8 - Rencana Busuk

232 34 1
                                    

BAB 8

"Nih, buat lo."

Dania mendongak, ia tak berekspresi sama sekali ketika satu minuman dingin berhasil mendarat di mejanya.

"Thanks, tapi gue nggak minat," jawabnya ketus, membuat seorang cowok yang saat ini masih berdiri sembari membungkuk di samping gadis itu tersenyum miring.

"Sekali-kali traktir mantan. Nggak ada salahnya, kan?"

Damar bergerak duduk di sebelah gadis yang kini menyibukkan diri dengan ponselnya. Ia menopang dagu, mengamati lamat-lamat setiap pergerakan dari gadis itu sebelum nantinya meja yang berada di kantin digebrak secara keras.

"Nggak salah, sih. Tapi gue masih mampu buat beli sendiri, bahkan gue masih sangat mampu beliin semua murid yang ada di sini minuman yang sama."

Apakah the real tajir melintir, bisa dilihat dari kalimat tersebut? Mampu menampung segala kelaparan orang lain, bahkan mampu menyanggupi segala hal dengan maksud mentraktir teman-temannya?

Benda pipih yang sejak tadi menjadi fokusnya, ia taruh begitu saja sebelum membalas tatapan Damar, hingga keduanya hampir dibuat blingsatan dengan tatapan masing-masing.

"Tahu kok, gue tahu lo masih mampu, tapi apa salahnya nerima pemberian dari gue? Bisa jadi ini yang terakhir kali---"

"Gue udah menganggap semuanya berakhir!"

Dania bergegas dari sana, tak peduli dengan tatapan yang ditujukan padanya, yang penting ia bisa menjauh dan beralih ke arah kedua sahabatnya.

Sebuah penolakan dari hal kecil rupanya mampu membuat ulu hati Damar begitu perih. Banyak hal yang sebenarnya masih menjadi tanda tanya dalam benaknya. Harapan besar maupun impian sederhana pun tak luput dari mimpinya selama ini. Ia masih ingin bercerita banyak hal, namun mengapa harus secepat itu takdir mengakhiri kisahnya?

Damar belum siap, bayang-bayang masa lalu seakan masih terngiang-ngiang dalam mata sang kekasih yang kini telah duduk di sampingnya.

Senyumnya merekah, mengusap lembut pipi pemuda itu sebelum bertanya, "mau aku suapin nggak?"

Damar mengangguk sebagai jawaban.

Monica, entah gadis keberapa yang berhasil Damar pikat lewat tatapan teduhnya. Ia tak menargetkan siapapun, tapi tak tahu mengapa datangnya gadis yang silih berganti membuat ia dikenal sebagai seorang playboy lantaran mengiyakan ajakan mereka berpacaran atau berkencan.
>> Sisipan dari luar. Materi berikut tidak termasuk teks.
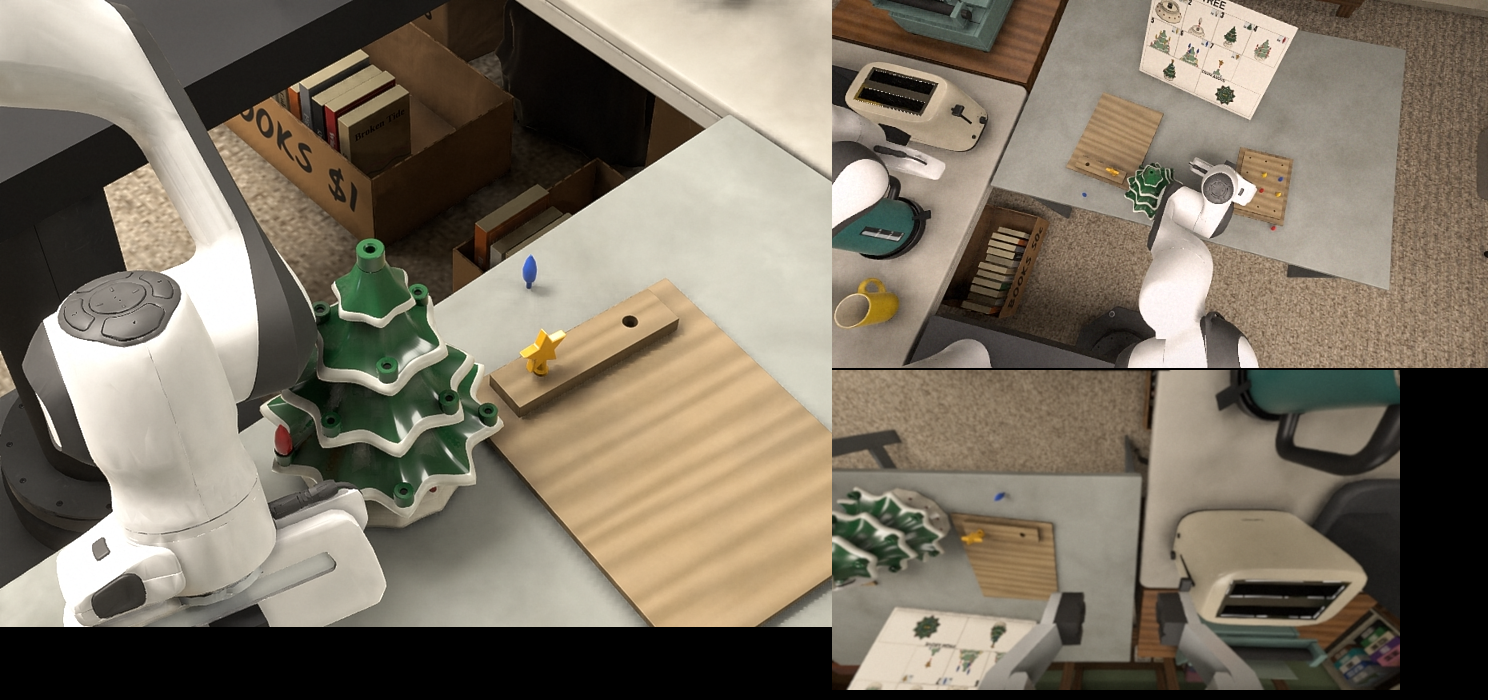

Damar menganggap semua gadis itu hanya sebuah pelampiasan, ia sengaja menerima cinta mereka hanya karena mencari bayangan Dania dalam kedua matanya.

"Mau minum nggak?"

"Boleh." Masih tetap menatap gadis di sebelahnya dengan senyum hangat, ia genggam jemari Monica guna meyakinkan jika saat ini dirinya tengah bermimpi.

Damar merasa jika dirinya terjebak dalam alam mimpi lantaran tak menemukan Dania berada di sebelahnya. Mengusap bercak makanan di sudut bibirnya, mengusap keringat pada pelipisnya, hingga mengarahkan sedotan agar memudahkan pemuda itu untuk meminum jus pesanannya.

"Makasih, Dania."

Monica terdiam, mulutnya mengatup sempurna sembari meletakkan gelas minuman itu di atas meja. Ia menatap Damar begitu serius, "Dania? Kamu masih terbayang-bayang sama Dania?"

Damar merutuki dirinya sendiri dan juga mulut sialannya satu itu lantaran tak bisa menyeimbangkan kalimat yang hendak keluar ketika bertemu dengan sang kekasih.

"E-enggak, Monica. Kamu salah dengar, aku sama sekali nggak sebut nama Dania."

"Kamu pikir aku tuli? Kamu pikir telinga aku nggak berfungsi dengan sempurna? Aku bisa denger, Mar. Aku bisa denger waktu kamu sebut nama Dania dan bilang terima kasih ke dia. Apa kamu masih menganggap jika orang yang saat ini berada di sebelah kamu adalah Dania?!"